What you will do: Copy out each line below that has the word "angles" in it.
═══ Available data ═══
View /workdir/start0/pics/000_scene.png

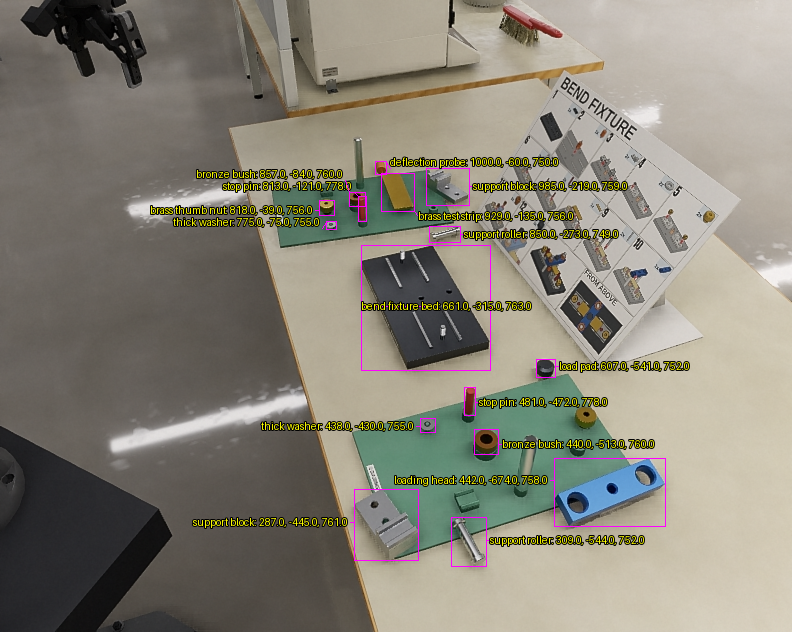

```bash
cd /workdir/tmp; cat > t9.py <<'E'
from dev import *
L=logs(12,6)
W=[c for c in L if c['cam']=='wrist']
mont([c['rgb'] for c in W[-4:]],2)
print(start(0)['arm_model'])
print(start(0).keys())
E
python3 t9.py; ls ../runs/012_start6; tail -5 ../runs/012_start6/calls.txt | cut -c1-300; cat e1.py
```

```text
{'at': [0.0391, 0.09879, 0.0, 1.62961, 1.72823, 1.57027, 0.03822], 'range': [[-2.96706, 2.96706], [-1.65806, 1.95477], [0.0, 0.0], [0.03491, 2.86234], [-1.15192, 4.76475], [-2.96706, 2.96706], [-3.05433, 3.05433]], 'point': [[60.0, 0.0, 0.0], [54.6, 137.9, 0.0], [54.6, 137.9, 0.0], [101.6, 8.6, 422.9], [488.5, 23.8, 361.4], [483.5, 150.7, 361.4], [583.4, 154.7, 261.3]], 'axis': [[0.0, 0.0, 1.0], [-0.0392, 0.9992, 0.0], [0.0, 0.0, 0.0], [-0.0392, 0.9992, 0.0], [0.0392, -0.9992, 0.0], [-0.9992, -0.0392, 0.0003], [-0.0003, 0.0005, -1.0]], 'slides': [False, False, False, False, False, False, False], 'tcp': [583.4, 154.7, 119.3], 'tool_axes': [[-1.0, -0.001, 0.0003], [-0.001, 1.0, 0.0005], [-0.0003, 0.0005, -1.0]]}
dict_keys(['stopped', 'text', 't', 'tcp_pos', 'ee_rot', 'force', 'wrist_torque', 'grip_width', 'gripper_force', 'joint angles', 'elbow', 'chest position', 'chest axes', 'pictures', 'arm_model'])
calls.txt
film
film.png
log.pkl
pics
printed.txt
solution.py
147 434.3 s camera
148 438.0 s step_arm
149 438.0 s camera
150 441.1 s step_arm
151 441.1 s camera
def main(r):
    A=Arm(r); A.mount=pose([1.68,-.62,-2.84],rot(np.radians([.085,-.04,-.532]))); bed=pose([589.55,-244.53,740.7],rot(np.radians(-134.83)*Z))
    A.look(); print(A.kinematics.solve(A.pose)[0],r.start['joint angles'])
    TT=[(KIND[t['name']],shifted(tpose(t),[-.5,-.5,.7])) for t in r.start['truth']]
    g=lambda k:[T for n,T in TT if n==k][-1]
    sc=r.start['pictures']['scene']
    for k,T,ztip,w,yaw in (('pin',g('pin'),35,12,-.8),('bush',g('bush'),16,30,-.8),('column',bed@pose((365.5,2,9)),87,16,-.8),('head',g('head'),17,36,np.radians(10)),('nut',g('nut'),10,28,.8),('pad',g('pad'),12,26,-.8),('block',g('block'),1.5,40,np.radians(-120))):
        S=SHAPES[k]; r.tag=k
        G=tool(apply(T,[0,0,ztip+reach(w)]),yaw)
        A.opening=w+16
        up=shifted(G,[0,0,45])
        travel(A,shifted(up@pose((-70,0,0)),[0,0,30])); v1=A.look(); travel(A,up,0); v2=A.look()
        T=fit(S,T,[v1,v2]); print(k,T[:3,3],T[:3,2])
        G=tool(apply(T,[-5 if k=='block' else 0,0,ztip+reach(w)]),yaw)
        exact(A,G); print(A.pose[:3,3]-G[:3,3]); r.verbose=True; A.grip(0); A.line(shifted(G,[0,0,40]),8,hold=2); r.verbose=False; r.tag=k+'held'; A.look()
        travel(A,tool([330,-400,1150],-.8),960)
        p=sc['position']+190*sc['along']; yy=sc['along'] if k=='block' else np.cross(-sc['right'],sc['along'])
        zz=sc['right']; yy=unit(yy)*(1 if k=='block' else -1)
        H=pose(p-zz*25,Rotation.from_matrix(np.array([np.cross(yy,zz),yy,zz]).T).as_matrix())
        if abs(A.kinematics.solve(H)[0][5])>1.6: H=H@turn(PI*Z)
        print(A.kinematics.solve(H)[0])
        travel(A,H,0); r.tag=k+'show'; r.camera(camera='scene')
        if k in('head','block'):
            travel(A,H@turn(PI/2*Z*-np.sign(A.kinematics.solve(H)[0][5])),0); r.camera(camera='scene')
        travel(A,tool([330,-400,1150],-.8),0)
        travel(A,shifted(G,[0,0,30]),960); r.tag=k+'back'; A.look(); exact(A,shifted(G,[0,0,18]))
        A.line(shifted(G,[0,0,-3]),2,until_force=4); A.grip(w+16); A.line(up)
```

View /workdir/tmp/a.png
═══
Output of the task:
dict_keys(['stopped', 'text', 't', 'tcp_pos', 'ee_rot', 'force', 'wrist_torque', 'grip_width', 'gripper_force', 'joint angles', 'elbow', 'chest position', 'chest axes', 'pictures', 'arm_model'])
    A.look(); print(A.kinematics.solve(A.pose)[0],r.start['joint angles'])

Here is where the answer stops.